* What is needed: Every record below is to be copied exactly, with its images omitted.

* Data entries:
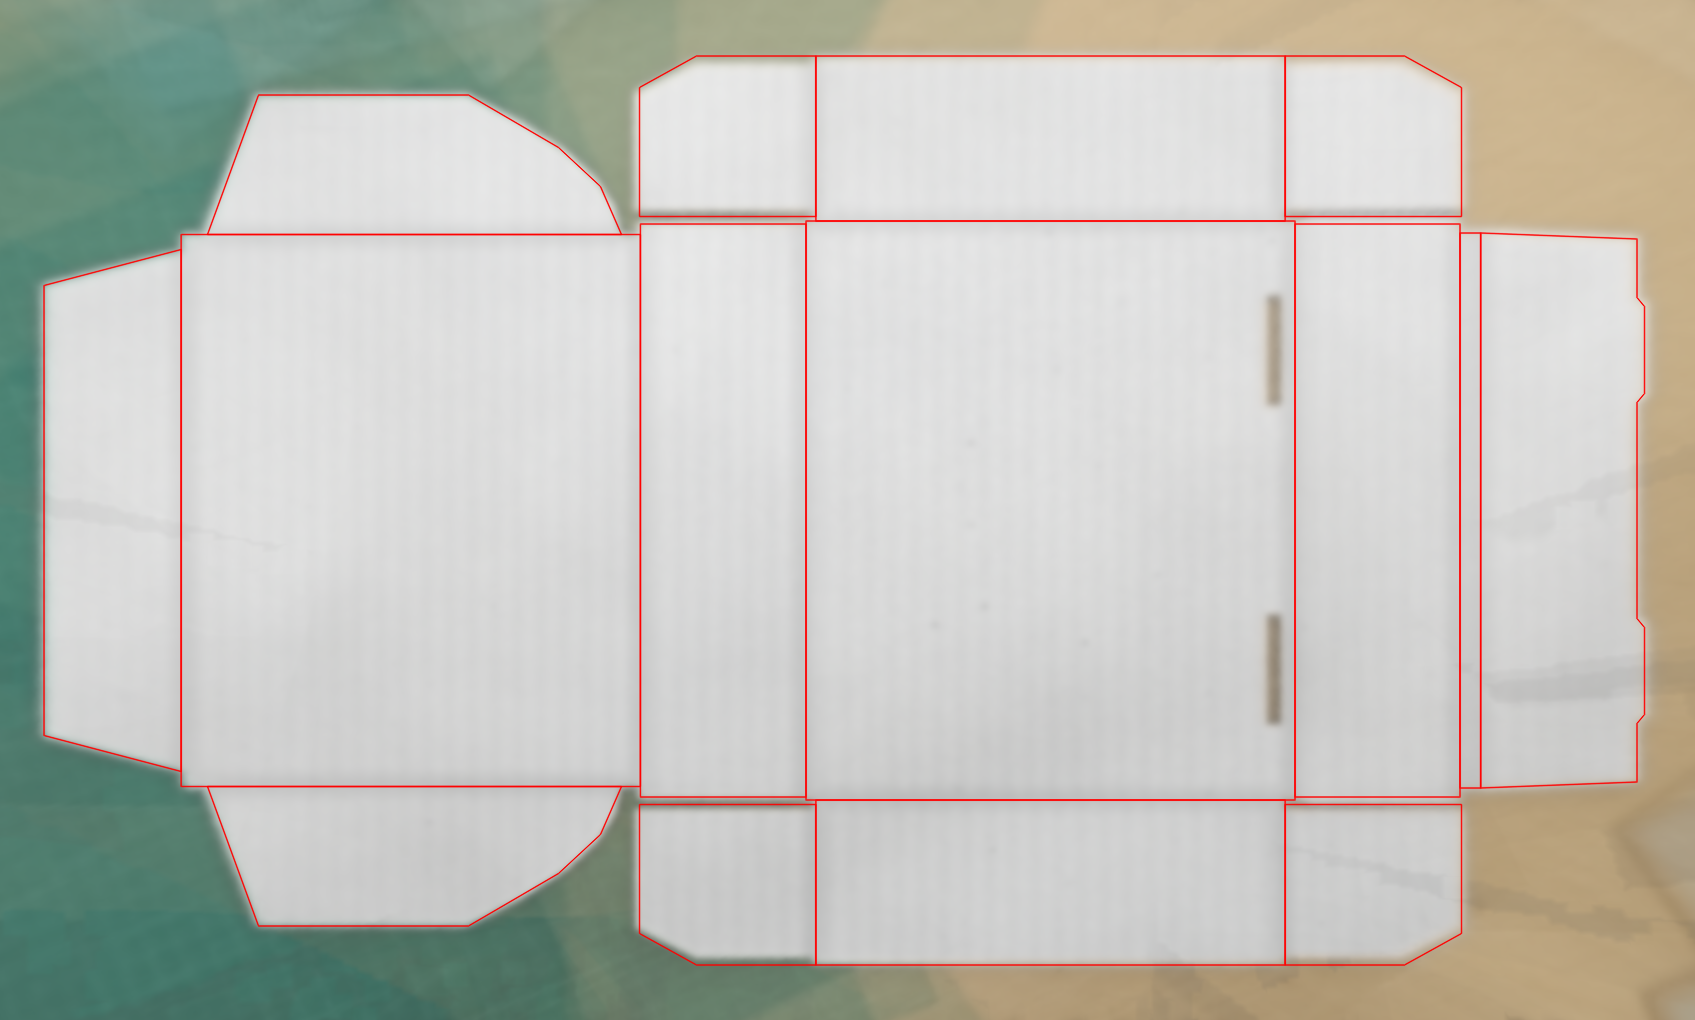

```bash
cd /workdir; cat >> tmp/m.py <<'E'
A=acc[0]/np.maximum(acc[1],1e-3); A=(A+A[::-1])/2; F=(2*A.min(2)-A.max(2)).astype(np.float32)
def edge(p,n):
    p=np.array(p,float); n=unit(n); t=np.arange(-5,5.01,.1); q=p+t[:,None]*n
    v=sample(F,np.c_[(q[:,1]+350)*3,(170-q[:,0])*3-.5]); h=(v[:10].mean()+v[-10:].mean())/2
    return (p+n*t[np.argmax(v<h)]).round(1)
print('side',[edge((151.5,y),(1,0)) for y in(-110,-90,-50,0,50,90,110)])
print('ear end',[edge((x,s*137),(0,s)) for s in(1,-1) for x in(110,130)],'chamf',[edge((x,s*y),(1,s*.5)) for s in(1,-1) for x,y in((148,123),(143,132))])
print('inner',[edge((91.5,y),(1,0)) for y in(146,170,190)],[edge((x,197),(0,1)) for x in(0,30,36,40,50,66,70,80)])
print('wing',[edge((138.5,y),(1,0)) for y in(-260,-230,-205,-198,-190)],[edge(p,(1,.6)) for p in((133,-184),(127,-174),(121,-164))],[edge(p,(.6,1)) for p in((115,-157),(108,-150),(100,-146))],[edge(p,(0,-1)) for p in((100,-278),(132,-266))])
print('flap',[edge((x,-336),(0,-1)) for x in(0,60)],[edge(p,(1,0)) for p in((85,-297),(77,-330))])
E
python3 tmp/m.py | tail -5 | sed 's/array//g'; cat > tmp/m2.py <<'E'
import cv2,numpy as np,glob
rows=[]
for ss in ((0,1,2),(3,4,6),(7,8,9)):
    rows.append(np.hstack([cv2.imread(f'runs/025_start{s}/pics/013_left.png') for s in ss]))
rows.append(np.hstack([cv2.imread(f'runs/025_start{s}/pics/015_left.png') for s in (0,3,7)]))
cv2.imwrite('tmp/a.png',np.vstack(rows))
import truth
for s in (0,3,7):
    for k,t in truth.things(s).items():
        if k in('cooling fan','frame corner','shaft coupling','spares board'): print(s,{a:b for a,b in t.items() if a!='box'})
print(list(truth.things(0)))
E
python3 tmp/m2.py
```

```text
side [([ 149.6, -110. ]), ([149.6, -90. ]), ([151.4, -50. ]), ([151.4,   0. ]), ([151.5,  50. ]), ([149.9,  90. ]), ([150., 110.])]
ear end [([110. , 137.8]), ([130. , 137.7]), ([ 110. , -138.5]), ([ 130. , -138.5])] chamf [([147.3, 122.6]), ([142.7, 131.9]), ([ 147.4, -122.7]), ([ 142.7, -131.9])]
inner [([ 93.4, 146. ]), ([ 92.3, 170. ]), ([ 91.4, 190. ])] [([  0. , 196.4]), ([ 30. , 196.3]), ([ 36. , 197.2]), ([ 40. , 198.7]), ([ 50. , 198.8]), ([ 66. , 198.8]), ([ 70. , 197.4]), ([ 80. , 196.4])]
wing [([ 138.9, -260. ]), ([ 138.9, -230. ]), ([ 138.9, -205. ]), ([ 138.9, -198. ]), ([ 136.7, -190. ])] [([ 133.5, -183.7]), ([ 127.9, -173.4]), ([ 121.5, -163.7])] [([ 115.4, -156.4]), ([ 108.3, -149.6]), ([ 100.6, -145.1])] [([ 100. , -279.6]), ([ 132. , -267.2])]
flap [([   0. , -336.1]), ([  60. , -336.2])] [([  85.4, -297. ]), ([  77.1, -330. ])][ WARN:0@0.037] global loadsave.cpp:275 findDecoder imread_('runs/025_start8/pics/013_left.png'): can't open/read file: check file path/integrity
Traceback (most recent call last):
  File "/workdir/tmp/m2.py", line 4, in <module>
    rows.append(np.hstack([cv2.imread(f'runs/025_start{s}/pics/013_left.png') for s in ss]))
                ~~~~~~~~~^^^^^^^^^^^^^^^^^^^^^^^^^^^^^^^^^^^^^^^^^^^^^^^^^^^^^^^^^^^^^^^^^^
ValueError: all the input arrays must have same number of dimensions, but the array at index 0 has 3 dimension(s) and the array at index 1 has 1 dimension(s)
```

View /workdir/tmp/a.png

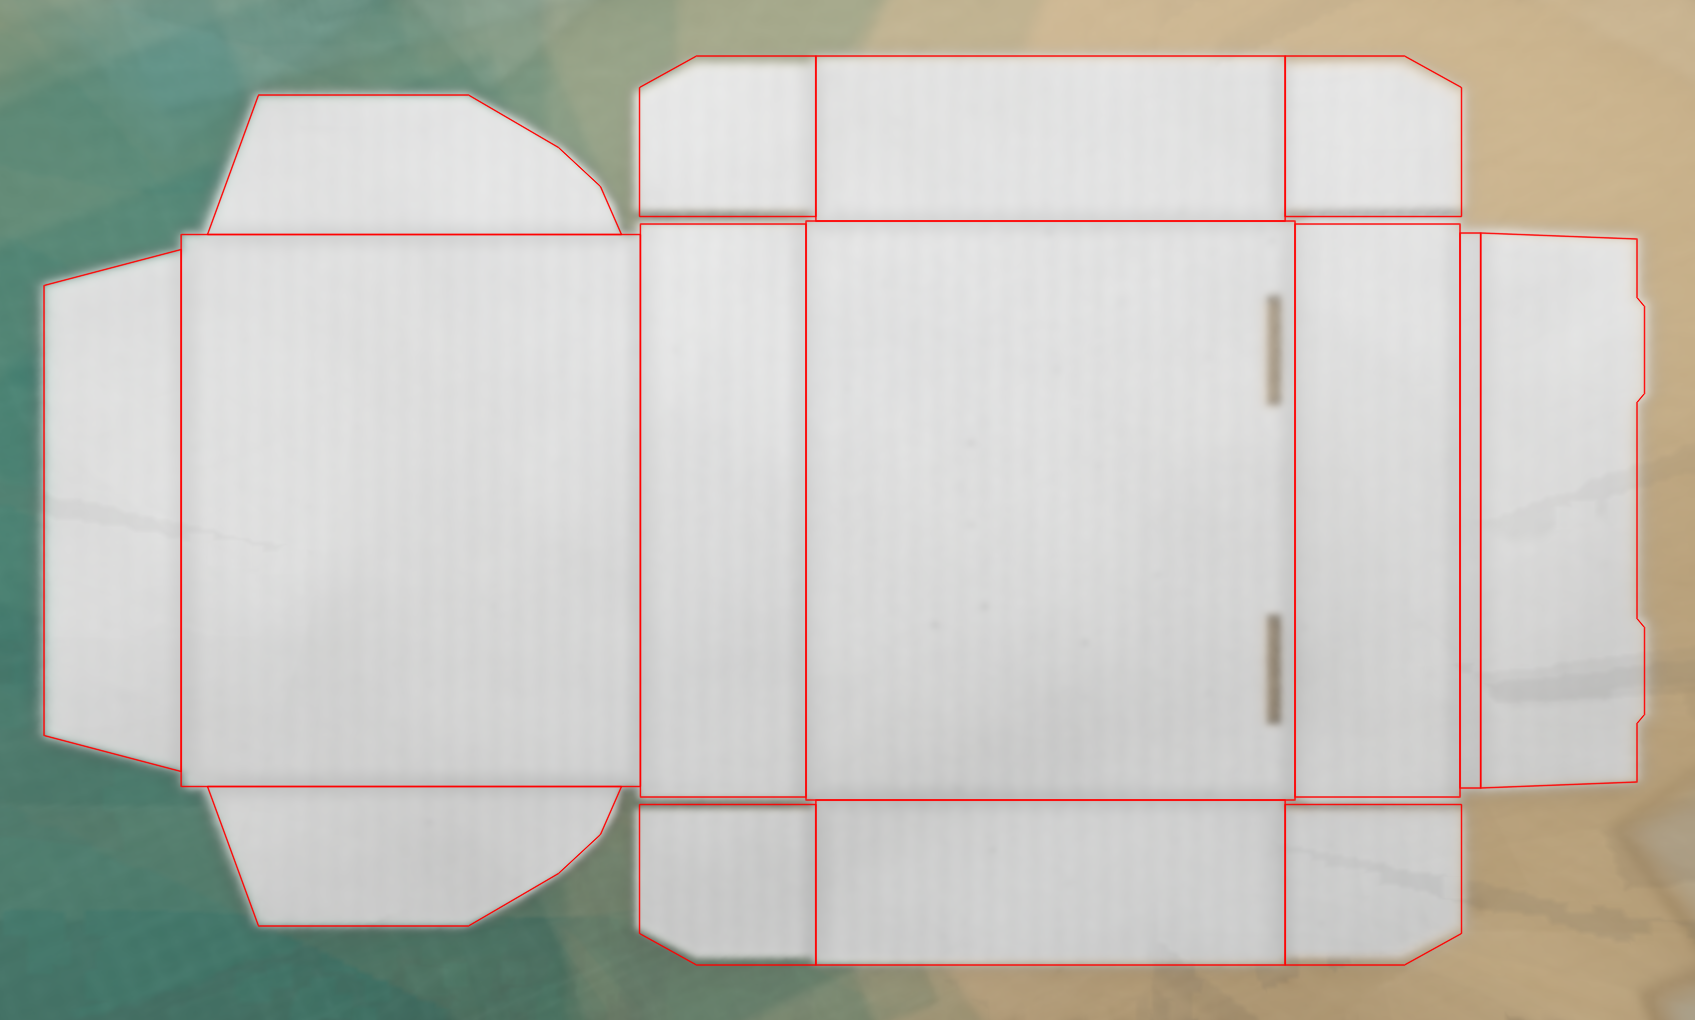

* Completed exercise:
```bash
cd /workdir; cat >> tmp/m.py <<'E'
A=acc[0]/np.maximum(acc[1],1e-3); A=(A+A[::-1])/2; F=(2*A.min(2)-A.max(2)).astype(np.float32)
def edge(p,n):
    p=np.array(p,float); n=unit(n); t=np.arange(-5,5.01,.1); q=p+t[:,None]*n
    v=sample(F,np.c_[(q[:,1]+350)*3,(170-q[:,0])*3-.5]); h=(v[:10].mean()+v[-10:].mean())/2
    return (p+n*t[np.argmax(v<h)]).round(1)
print('side',[edge((151.5,y),(1,0)) for y in(-110,-90,-50,0,50,90,110)])
print('ear end',[edge((x,s*137),(0,s)) for s in(1,-1) for x in(110,130)],'chamf',[edge((x,s*y),(1,s*.5)) for s in(1,-1) for x,y in((148,123),(143,132))])
print('inner',[edge((91.5,y),(1,0)) for y in(146,170,190)],[edge((x,197),(0,1)) for x in(0,30,36,40,50,66,70,80)])
print('wing',[edge((138.5,y),(1,0)) for y in(-260,-230,-205,-198,-190)],[edge(p,(1,.6)) for p in((133,-184),(127,-174),(121,-164))],[edge(p,(.6,1)) for p in((115,-157),(108,-150),(100,-146))],[edge(p,(0,-1)) for p in((100,-278),(132,-266))])
print('flap',[edge((x,-336),(0,-1)) for x in(0,60)],[edge(p,(1,0)) for p in((85,-297),(77,-330))])
E
python3 tmp/m.py | tail -5 | sed 's/array//g'; cat > tmp/m2.py <<'E'
import cv2,numpy as np,glob
rows=[]
for ss in ((0,1,2),(3,4,6),(7,8,9)):
    rows.append(np.hstack([cv2.imread(f'runs/025_start{s}/pics/013_left.png') for s in ss]))
rows.append(np.hstack([cv2.imread(f'runs/025_start{s}/pics/015_left.png') for s in (0,3,7)]))
cv2.imwrite('tmp/a.png',np.vstack(rows))
import truth
for s in (0,3,7):
    for k,t in truth.things(s).items():
        if k in('cooling fan','frame corner','shaft coupling','spares board'): print(s,{a:b for a,b in t.items() if a!='box'})
print(list(truth.things(0)))
E
python3 tmp/m2.py
```

```text
side [([ 149.6, -110. ]), ([149.6, -90. ]), ([151.4, -50. ]), ([151.4,   0. ]), ([151.5,  50. ]), ([149.9,  90. ]), ([150., 110.])]
ear end [([110. , 137.8]), ([130. , 137.7]), ([ 110. , -138.5]), ([ 130. , -138.5])] chamf [([147.3, 122.6]), ([142.7, 131.9]), ([ 147.4, -122.7]), ([ 142.7, -131.9])]
inner [([ 93.4, 146. ]), ([ 92.3, 170. ]), ([ 91.4, 190. ])] [([  0. , 196.4]), ([ 30. , 196.3]), ([ 36. , 197.2]), ([ 40. , 198.7]), ([ 50. , 198.8]), ([ 66. , 198.8]), ([ 70. , 197.4]), ([ 80. , 196.4])]
wing [([ 138.9, -260. ]), ([ 138.9, -230. ]), ([ 138.9, -205. ]), ([ 138.9, -198. ]), ([ 136.7, -190. ])] [([ 133.5, -183.7]), ([ 127.9, -173.4]), ([ 121.5, -163.7])] [([ 115.4, -156.4]), ([ 108.3, -149.6]), ([ 100.6, -145.1])] [([ 100. , -279.6]), ([ 132. , -267.2])]
flap [([   0. , -336.1]), ([  60. , -336.2])] [([  85.4, -297. ]), ([  77.1, -330. ])][ WARN:0@0.037] global loadsave.cpp:275 findDecoder imread_('runs/025_start8/pics/013_left.png'): can't open/read file: check file path/integrity
Traceback (most recent call last):
  File "/workdir/tmp/m2.py", line 4, in <module>
    rows.append(np.hstack([cv2.imread(f'runs/025_start{s}/pics/013_left.png') for s in ss]))
                ~~~~~~~~~^^^^^^^^^^^^^^^^^^^^^^^^^^^^^^^^^^^^^^^^^^^^^^^^^^^^^^^^^^^^^^^^^^
ValueError: all the input arrays must have same number of dimensions, but the array at index 0 has 3 dimension(s) and the array at index 1 has 1 dimension(s)
```

View /workdir/tmp/a.png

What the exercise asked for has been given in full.